Energy accounts for one of if not the largest single source of spend when it comes to managing built assets. From offices and schools to factories, hospitals and many other workplaces in between, keeping on top of energy bills has become a major priority for building managers and owners who are fighting to remain financially secure.
The current energy landscape has not only prompted intervention from some governments in the form of bill subsidies, but also intensified the need for companies to find ways of reducing consumption to save money.
Technology Holds the Key to Lower Energy Bills
Cutting down on what is known as ‘invisible waste’ is a good place to start.
This typically involves bad habits such as needlessly leaving things like printers, computers and heating / air conditioning systems on. A recent report from BRITA found that almost half of business leaders (45%) admit to not switching off this type of electronic equipment overnight, with two in three (65%) not even knowing how much energy they are using.
Fortunately, there is easily accessible technology and software available that can help to enhance energy management.
Integrated workplace management systems (IWMS) can provide detailed insight into power usage as well as solutions to help reduce it.
Many businesses will already be leveraging this type of software to streamline workloads, as well as drive time and cost efficiencies in relation to asset and maintenance management. This can also fuel energy efficiencies through the creation of optimized cleaning schedules based on when rooms have been used. By cleaning on demand, waste and water consumption can be reduced, fewer cleaning products are needed, and power costs can be shaved because appliances such as vacuum and steam cleaners are not used as often.

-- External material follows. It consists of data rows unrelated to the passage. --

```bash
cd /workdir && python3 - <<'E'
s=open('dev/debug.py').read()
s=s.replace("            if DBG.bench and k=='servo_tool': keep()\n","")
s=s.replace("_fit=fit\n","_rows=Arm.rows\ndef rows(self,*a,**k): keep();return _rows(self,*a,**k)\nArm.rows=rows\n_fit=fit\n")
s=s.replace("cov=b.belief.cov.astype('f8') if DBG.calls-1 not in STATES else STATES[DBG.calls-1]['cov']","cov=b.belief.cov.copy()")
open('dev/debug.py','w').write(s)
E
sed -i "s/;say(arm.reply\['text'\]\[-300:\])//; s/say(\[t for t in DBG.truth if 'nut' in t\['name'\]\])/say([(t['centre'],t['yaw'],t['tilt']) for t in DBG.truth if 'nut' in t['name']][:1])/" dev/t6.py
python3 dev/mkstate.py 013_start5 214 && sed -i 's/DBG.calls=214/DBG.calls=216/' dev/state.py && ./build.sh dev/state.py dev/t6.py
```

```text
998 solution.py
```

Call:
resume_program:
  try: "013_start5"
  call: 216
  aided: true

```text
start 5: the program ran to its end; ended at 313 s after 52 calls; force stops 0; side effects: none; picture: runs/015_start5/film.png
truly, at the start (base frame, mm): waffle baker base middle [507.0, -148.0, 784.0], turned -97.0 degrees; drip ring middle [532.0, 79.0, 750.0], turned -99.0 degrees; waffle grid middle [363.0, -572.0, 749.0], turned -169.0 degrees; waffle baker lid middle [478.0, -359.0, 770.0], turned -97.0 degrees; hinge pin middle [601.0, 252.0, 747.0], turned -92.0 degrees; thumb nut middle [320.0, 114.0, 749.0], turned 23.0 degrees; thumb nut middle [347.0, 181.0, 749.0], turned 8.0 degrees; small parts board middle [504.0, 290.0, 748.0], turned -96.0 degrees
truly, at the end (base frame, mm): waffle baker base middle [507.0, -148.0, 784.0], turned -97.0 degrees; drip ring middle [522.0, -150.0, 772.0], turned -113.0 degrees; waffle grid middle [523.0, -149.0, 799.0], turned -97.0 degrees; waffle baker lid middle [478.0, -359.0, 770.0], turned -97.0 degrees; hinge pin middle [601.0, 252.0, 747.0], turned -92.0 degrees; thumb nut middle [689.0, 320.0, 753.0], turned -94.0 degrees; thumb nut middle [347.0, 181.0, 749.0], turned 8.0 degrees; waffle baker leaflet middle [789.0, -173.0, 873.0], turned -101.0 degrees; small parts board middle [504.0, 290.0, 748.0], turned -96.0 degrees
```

The next step is leveraging the capabilities of these solutions to make even greater energy savings.
IWMS software can achieve this by highlighting several small changes that combine to create a substantial impact – indeed, the software is able to monitor energy usage across an entire building or portfolio, providing a detailed picture of the areas where inefficiency can be tackled.
Data is the New Currency in Town
Installing sensors across buildings and integrating them with IWMS systems is one way of unlocking this capability.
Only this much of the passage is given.